Забросил чемодан местному капитану на квартиру (у меня к нему письмо от брата его было, из нашего батальона), побрился — через час какой-нибудь был уже у нее. Домик беленький, гардины на окнах, цветы, чистота, уют, бухарская кошка. И как вошел только — иланг-иланг, духи ее любимые. Закружило. Встретила она меня — бровью не повела, — словно так и должно было быть, что я все брошу и следом за ней прилечу. Но сразу — словно предостережением — о муже упомянула: почему-то долго сегодня не идет из больницы завтракать Мик.

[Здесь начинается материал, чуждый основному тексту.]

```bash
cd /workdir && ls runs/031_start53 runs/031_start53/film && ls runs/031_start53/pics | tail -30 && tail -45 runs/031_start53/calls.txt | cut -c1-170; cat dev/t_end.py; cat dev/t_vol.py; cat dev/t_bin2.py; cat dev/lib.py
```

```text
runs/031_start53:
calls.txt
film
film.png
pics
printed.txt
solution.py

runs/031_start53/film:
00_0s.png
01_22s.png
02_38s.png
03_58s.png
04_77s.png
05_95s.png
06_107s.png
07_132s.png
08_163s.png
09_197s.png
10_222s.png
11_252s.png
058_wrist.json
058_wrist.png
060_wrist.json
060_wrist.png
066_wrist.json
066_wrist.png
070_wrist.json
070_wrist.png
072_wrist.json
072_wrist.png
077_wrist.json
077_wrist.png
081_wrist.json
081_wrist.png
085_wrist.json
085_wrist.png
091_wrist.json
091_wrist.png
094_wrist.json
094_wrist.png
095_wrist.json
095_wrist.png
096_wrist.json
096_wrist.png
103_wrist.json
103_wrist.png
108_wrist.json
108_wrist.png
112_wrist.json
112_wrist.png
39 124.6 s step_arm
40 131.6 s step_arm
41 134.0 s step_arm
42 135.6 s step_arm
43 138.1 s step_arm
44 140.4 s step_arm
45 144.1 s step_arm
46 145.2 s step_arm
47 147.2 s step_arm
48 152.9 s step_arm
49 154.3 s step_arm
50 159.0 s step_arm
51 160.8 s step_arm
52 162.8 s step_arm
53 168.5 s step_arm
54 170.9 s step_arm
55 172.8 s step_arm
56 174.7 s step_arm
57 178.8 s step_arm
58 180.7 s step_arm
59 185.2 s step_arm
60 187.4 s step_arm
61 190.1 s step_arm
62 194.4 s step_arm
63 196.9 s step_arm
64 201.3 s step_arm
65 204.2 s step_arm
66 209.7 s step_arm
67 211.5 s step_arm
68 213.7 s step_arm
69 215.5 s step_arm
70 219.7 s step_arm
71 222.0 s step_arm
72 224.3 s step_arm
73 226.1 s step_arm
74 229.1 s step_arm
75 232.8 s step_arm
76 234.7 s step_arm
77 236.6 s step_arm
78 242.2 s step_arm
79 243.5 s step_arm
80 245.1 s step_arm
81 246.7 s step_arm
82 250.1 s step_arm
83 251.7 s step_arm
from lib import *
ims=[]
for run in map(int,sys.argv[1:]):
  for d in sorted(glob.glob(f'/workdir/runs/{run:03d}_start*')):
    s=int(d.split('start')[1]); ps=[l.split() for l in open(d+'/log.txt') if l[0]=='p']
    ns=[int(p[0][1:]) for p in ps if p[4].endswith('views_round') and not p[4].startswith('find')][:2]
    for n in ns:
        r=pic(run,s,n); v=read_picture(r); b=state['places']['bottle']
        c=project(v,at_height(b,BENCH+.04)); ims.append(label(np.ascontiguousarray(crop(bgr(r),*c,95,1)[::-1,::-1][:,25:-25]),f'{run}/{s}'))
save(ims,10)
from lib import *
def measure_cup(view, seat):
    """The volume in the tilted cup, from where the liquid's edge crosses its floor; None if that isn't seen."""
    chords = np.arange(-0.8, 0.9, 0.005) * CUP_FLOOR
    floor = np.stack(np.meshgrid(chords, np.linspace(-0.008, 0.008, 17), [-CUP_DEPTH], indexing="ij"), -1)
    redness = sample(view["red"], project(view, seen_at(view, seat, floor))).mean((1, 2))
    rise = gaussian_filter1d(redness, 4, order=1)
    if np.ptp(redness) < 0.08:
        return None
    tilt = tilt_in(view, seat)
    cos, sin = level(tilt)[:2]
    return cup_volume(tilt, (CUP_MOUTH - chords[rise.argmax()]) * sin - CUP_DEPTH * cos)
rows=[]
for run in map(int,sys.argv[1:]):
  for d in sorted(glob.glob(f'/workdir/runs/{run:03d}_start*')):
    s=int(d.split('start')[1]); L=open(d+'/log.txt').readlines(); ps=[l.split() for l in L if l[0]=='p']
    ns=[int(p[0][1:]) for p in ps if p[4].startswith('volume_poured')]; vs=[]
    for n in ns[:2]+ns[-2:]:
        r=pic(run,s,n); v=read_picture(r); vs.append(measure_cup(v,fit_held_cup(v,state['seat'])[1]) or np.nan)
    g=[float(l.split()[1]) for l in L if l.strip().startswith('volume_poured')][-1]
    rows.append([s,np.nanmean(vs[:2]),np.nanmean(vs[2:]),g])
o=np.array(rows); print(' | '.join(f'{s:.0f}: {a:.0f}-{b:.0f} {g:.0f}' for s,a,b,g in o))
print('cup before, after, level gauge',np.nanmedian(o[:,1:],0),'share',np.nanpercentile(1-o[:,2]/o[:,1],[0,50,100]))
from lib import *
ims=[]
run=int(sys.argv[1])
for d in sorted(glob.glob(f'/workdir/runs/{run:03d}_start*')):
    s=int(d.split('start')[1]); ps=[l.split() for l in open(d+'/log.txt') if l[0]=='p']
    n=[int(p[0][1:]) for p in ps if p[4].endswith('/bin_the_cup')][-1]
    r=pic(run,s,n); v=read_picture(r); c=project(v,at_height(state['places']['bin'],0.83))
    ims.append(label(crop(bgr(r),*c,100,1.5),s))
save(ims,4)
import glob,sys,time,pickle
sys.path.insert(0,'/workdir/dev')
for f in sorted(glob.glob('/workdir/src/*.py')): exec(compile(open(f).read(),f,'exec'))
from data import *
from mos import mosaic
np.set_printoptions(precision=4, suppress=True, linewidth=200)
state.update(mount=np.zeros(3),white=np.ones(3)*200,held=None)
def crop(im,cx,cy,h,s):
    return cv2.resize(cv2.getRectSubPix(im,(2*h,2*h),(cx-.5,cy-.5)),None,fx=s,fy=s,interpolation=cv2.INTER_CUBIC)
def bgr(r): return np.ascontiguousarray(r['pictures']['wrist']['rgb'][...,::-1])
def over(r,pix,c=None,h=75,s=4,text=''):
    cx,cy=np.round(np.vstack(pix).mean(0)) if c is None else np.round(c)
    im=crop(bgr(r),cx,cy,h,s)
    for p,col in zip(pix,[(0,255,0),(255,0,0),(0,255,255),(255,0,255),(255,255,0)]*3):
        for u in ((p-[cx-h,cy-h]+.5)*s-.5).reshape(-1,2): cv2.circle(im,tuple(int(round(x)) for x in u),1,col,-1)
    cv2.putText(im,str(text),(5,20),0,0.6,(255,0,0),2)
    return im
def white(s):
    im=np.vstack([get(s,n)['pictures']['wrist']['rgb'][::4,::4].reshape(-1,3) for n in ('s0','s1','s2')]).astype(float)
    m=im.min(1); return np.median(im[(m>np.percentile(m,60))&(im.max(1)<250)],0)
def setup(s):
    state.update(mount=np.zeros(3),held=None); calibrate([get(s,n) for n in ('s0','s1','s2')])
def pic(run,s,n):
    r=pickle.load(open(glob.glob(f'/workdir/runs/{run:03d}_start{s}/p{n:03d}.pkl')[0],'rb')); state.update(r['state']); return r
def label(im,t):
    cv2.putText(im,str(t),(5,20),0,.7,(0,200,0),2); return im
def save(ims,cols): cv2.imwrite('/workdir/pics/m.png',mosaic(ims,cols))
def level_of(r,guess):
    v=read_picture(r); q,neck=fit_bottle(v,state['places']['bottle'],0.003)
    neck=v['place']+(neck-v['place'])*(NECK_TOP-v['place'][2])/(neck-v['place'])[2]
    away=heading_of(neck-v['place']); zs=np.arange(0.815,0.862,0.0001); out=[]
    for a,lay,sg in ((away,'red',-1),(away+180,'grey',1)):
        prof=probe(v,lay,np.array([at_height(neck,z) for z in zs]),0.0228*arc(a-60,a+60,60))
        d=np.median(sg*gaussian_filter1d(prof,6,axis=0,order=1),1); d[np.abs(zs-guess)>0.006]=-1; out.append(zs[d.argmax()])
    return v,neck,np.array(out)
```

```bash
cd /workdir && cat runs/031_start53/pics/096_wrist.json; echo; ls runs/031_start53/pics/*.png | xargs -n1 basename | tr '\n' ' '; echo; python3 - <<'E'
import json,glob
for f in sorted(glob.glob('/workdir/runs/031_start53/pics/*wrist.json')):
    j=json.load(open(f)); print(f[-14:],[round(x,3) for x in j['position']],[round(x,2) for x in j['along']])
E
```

Мик. Михаил. Муж. Мне показалось очень смешно. При чем тут муж? И даже не муж: Мик! Мик — кошачья кличка. Кот. Пушистый, жирный, по четыре уса из-под носа, над губой, с каждой стороны. Погладить по спине, пощекотать за ухом. Кот. Мик. Муж.
Подумалось так забавно и так, знаете, убедительно, что я чуть не сказал тут же Клаве о четырех усах и щекотке, но как раз в этот самый момент стукнула дверь, бухарская кошка выгнула спину, старушка, мать Клавдина, что сидела у окна в черной наколочке, перестала шевелить спицами — и вошел он сам: муж, Мик.
На кота, оказалось, он нисколько, к удивлению моему, не был похож. Напротив, форменный мужчина, очень крепкий и даже, кажется, красивый, кругом бритый, в золотых очках. Клава представила меня, он пожал руку, оглянул мельком — точно на меня и смотреть не стоит, раз я не пациент, — и сейчас же к жене:
— Прости, что опоздал, но очень, знаешь, неприятный случай: грузчика тут к нам доставили, персюка, с симптомами. Я фельдшера послал в казарму, где он жил, а там еще семь человек валяются: асфиктическая холера.
Старушка у окна ахнула, а доктор обернулся ко мне и говорит:
— А вам, поручик, я бы рекомендовал немедленно уехать: завтра объявим Узун-Ада официально неблагополучным по холере — засядете в карантине надолго. Честь имею.
Подал руку, и Клава подала, кошка опять выгнула, подлая, спину — и оказался я на крыльце.
Уехать я, само собой, и не подумал. Холеры я не боялся, потому что знал, что берет она только простонародье, а дворянства не трогает, особенно в случаях принятия предупредительных мер, в виде хотя бы коньяку. Эпидемия должна была пойти мне даже на пользу, так как доктор, естественно, на этот срок выходил из игры — не только потому, что придется ему безвылазно находиться в бараках, но, как мне думалось, и потому, что не может изящная женщина не ощутить неизбежной брезгливости к человеку, круглые сутки заведомо возящемуся с блевотиной. Я дал поэтому товарищам в Джизак радужную эдакую телеграмму и повел на Клавдию ускоренную атаку по всем, так сказать, правилам романтической тактики.